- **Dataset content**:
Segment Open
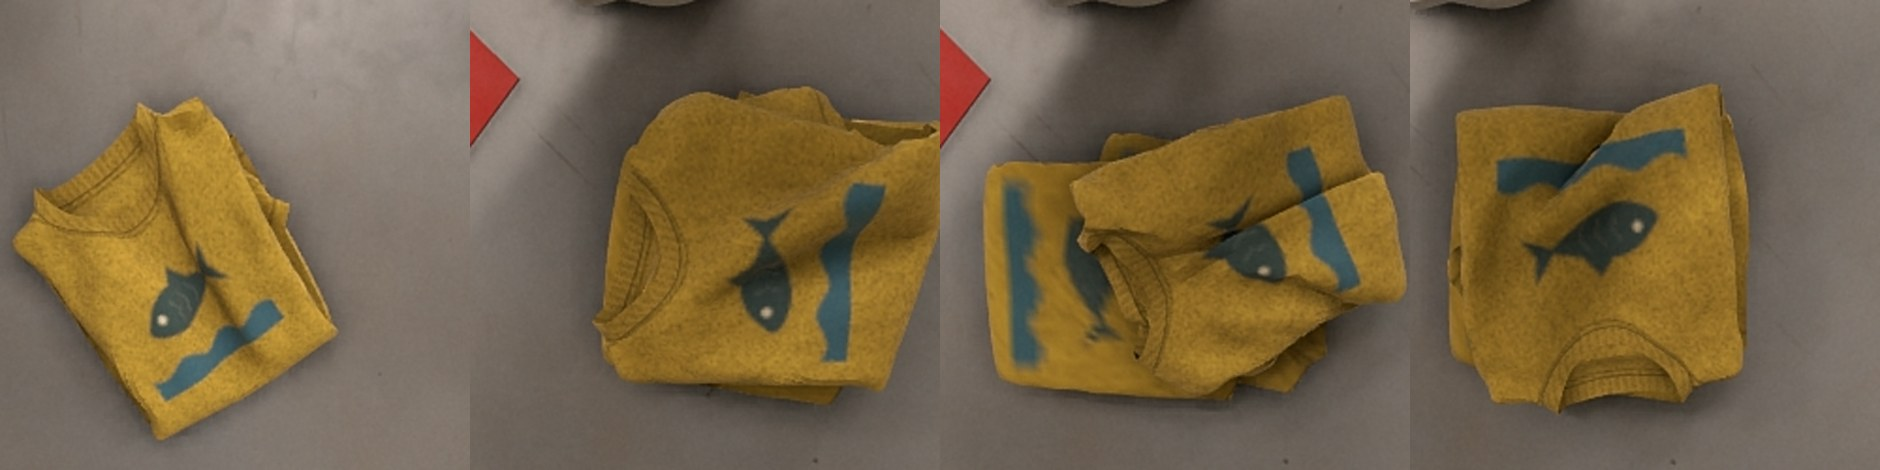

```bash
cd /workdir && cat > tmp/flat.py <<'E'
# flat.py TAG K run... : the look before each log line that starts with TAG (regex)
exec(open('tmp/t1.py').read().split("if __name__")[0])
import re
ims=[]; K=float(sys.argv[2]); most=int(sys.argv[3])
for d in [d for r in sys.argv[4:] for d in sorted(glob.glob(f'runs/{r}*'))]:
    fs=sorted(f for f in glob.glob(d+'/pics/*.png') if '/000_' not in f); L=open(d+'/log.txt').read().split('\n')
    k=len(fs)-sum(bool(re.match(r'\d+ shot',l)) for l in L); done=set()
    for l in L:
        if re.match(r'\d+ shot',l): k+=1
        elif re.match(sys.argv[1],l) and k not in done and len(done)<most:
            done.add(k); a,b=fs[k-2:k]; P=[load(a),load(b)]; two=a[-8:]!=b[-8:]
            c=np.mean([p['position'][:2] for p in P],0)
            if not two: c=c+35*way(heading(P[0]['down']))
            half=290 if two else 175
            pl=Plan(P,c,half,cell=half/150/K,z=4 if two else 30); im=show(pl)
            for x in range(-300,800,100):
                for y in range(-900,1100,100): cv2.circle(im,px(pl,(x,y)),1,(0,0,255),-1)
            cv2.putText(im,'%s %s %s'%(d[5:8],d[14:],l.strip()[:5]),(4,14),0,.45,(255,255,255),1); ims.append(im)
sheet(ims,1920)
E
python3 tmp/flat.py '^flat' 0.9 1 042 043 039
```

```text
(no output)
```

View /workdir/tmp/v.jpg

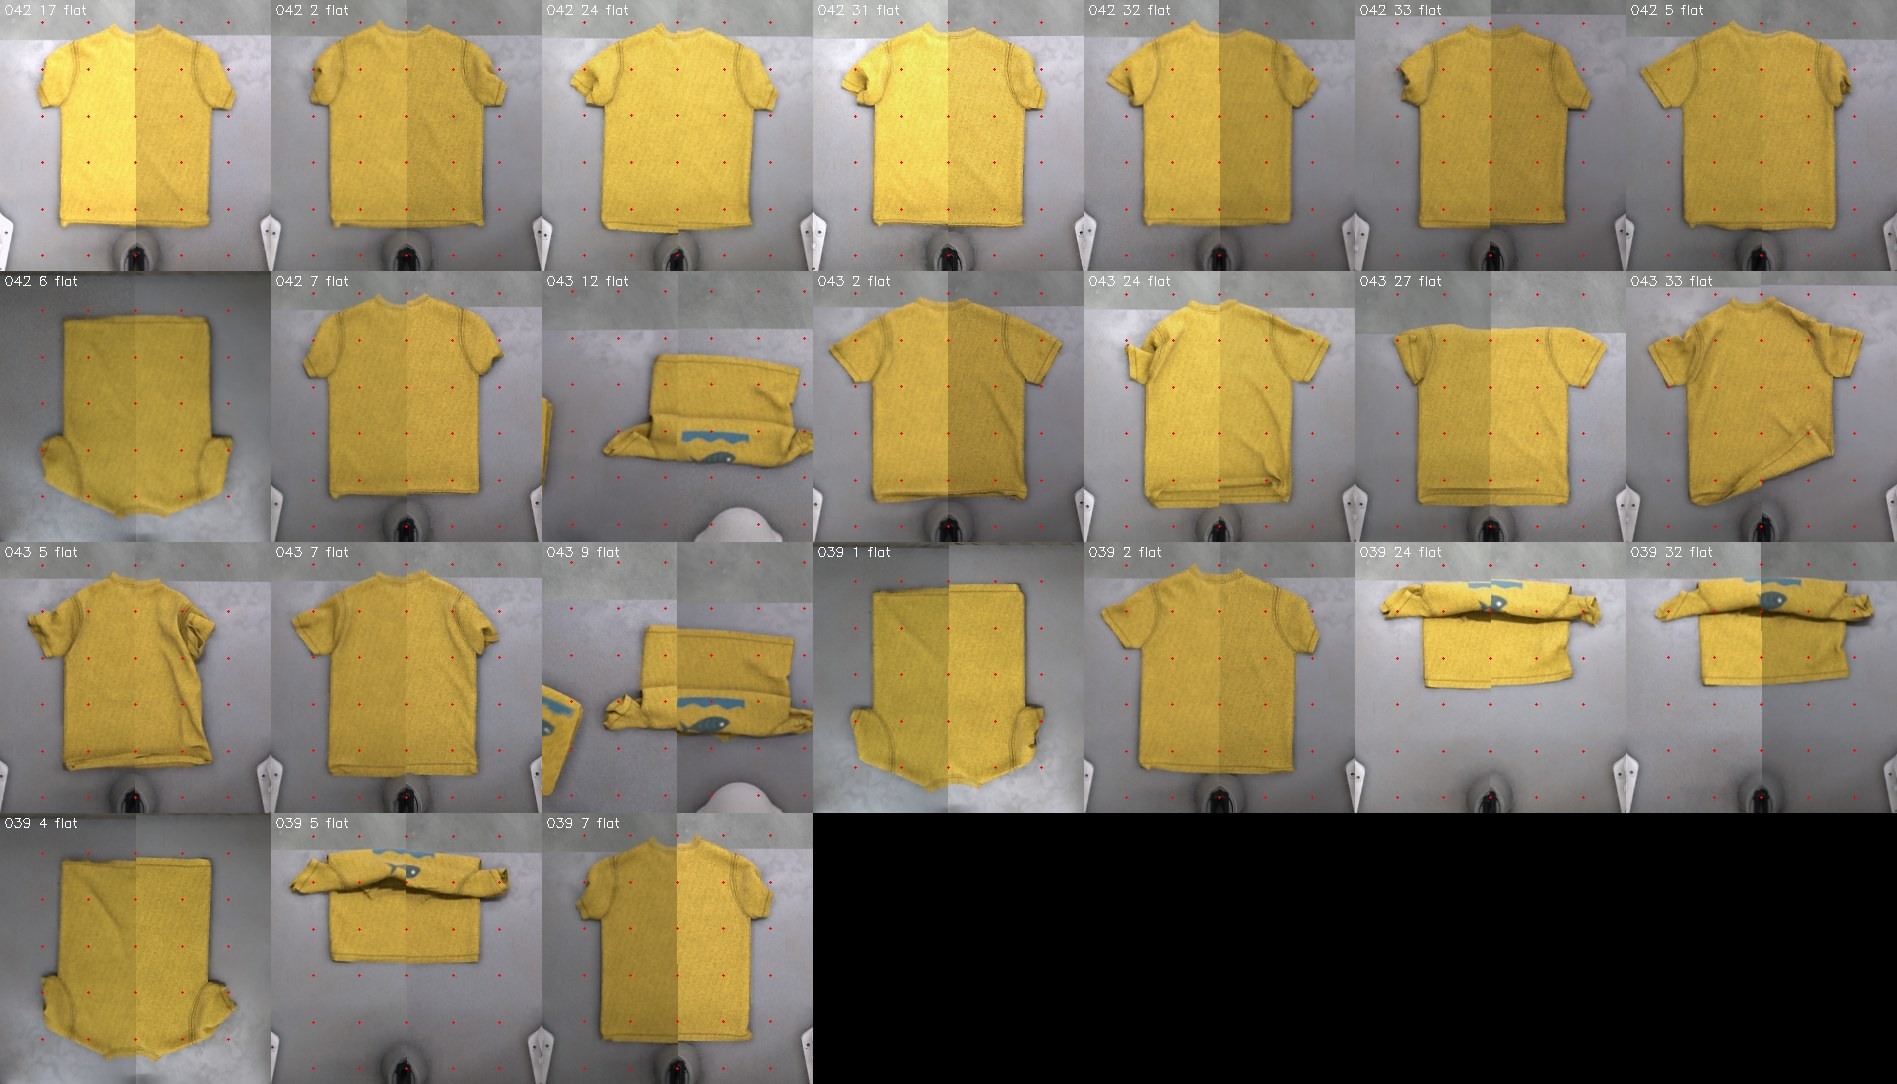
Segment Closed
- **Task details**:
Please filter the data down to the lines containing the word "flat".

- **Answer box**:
cd /workdir && cat > tmp/flat.py <<'E'
# flat.py TAG K run... : the look before each log line that starts with TAG (regex)
python3 tmp/flat.py '^flat' 0.9 1 042 043 039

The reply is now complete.